Mit der Blockflöte gescheitert
«Ich habe vor rund zehn Jahren mit Dudelsackspielen begonnen, praktisch bei Null», blickt Gerhard Stübi zurück. Weil er in der Primarschule auf der Blockflöte immer einer der Schlechtesten gewesen sei, habe er mit der Musik aufgehört. «Das war ein Nachteil», ist er heute überzeugt: Notenlesen, spielen, dazu marschieren – dies alles habe er sich von Grund auf erarbeiten müssen. Die ersten Wettbewerbe mit dem Dudelsack folgten, als Solist stellte er sich den strengen Richtern. Er startete im untersten der 5 Grades für Amateurspieler und ist inzwischen im Grade 4 angelangt. «Der Weg nach oben ist eher steinig», so sein bisheriges Fazit.
Kürzlich hat er seinen ersten, eigenen Wettbewerb mit rund 40 Solisten und einer Band organisiert. «So viele Dudelsackspieler und Trommler in einem öffentlichen Park hat man in New York schon lange nicht mehr gesehen.»
Gerhard Stübi nahm mehrmals mit einer Band an den grossen Paraden am irischen St. Patrick’s Day und am schottischen Tartan Day teil. «Sie waren für mich stets die Höhepunkte des Jahres. Es ist schon eindrücklich, auf der Fifth Avenue zu marschieren und vor Tausenden von Leuten zu spielen», so der Heimweh-Hölsteiner.
In New York gebe es viele irischstämmige Einwohner, etwas weniger schottische. In diesen Kreisen und Organisationen spiele der Dudelsack eine wichtige Rolle, im täglichen Leben jedoch habe er mit Ausnahme der beiden Paraden keine grosse Bedeutung. «Ich liebe den Ton und es erfüllt mich mit Freude, wenn ich einen Dudelsack höre. Dies war auch der Grund, warum ich angefangen habe, Stunden zu nehmen.» Der Dudelsack sei jedoch kein Instrument, mit dem man in einer Wohnung üben könne. «Früher ging ich meist in einen abgelegenen Park, möglichst weit weg von den Leuten. Heute kann ich zum Glück in meinem Büro üben, nach 17 Uhr bin ich meist der Einzige im Gebäude.» Er übe alles Mögliche, bestimmte Notenfolgen über die ganze Tonleiter und natürlich ganze Stücke. Zum Aufwärmen spiele er meist den «Minstrel Boy Set» oder den «Mairi’s Wedding Set», die auch an Paraden zu hören seien. «Am Anfang gefiel mir ‹Scotland the Brave› am besten; generell sogenannte ‹Pibrochs›, also alte klassische Dudelsackstücke, die über Generationen weitergegeben wurden.»

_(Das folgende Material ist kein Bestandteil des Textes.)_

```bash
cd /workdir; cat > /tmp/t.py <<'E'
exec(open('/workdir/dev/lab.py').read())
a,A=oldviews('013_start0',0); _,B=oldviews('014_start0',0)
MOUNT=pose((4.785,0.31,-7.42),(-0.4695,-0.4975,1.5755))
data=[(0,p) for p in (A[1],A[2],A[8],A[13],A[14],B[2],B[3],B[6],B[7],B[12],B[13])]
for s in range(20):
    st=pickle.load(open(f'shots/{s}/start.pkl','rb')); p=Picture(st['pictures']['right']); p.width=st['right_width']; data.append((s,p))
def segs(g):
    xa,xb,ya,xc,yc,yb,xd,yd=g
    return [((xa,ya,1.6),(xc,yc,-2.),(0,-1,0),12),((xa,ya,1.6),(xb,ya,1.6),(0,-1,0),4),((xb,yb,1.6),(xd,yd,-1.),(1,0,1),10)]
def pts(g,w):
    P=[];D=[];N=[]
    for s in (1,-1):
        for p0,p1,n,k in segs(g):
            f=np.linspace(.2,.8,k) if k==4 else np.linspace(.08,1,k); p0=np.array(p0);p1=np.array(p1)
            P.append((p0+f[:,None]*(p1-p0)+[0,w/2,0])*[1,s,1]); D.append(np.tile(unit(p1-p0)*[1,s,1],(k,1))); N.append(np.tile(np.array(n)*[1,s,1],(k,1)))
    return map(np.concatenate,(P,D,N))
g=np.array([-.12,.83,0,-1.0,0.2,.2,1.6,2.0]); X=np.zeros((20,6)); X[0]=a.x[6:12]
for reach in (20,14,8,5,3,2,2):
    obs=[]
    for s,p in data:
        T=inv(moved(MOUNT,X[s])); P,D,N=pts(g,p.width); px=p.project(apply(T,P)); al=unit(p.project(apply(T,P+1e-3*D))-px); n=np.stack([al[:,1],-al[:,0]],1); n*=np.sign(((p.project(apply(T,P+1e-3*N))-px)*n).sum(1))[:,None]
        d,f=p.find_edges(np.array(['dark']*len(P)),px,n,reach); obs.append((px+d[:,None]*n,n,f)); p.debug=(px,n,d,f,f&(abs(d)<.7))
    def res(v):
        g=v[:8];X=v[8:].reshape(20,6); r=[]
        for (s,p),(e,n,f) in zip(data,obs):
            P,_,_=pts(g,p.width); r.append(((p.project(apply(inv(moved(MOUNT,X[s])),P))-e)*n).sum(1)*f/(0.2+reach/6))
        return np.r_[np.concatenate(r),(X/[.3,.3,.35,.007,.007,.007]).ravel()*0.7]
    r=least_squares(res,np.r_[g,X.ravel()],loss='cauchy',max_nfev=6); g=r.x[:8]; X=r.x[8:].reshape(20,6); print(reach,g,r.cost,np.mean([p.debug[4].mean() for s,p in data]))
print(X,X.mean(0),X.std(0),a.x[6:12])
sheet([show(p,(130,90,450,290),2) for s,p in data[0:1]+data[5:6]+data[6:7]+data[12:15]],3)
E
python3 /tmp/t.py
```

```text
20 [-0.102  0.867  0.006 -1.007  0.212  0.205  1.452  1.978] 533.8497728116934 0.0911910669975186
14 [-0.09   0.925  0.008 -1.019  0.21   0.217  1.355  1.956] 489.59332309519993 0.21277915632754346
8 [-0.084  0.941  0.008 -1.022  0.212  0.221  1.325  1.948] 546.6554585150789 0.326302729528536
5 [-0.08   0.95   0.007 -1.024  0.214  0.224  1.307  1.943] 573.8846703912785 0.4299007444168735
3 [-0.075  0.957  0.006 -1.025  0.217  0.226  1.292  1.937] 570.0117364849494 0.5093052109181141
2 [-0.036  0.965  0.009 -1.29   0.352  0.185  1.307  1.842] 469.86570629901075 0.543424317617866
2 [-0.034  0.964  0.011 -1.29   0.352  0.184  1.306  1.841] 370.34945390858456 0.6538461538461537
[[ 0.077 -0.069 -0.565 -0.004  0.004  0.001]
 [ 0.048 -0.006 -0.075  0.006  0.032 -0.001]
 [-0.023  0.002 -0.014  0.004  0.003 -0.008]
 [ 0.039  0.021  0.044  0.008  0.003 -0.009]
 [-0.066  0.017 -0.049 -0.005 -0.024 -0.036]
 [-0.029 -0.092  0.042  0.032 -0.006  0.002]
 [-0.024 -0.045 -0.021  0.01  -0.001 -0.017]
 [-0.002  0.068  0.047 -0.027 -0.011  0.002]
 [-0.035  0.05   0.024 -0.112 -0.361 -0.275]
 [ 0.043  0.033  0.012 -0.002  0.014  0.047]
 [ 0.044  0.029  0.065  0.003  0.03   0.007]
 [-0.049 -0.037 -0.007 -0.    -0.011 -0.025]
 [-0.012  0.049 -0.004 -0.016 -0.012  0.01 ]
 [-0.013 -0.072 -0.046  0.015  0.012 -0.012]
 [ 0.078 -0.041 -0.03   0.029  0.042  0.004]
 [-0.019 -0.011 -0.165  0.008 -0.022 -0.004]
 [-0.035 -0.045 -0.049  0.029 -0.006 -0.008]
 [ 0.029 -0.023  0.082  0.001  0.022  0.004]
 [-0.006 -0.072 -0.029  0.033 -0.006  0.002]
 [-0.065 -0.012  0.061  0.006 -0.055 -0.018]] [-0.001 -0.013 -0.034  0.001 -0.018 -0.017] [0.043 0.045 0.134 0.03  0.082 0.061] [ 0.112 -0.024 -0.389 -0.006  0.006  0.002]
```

Keine Stadt für alte Menschen
Die Frage, wo er sich unbedingt noch verbessern möchte, beantwortet er mit einem Witz, der in New York kursiert: Wie komme ich am schnellsten zur Carnegie Hall (dort spielen die besten Musiker und Orchester)? Alle Leute überlegen krampfhaft und geben dann eine komplizierte Wegbeschreibung. Die richtige Antwort lautet: üben, üben, üben!
Der 57-jährige Gerhard Stübi tönt an, in rund zwei Jahren wieder in die Schweiz zurückzukehren. Als er 1997 in die Grossstadt gezogen sei, habe ihn die Energie der Stadt fasziniert. «Ich hatte das Gefühl, dass man hier Ideen umsetzen kann. Der Markt in der 8-Millionen-Stadt ist einfach viel grösser als beispielsweise in Basel.» Heute fühle sich das Leben manchmal wie ein Kampf an. Alle seien gestresst und es sei hektisch, niemand nehme Rücksicht und man komme nirgends wirklich zu Ruhe. Man sei Teil eines Ganzen, auf das man keinen grossen Einfluss habe. Und New York sei definitiv keine Stadt für alte Menschen.
Wie es in der Schweiz mit Dudelsackspielen weitergeht, lässt Stübi offen. «Ich werde sicher weiterhin Stunden via Skype nehmen mit meinem Lehrer in den USA. Und natürlich üben, üben, üben.»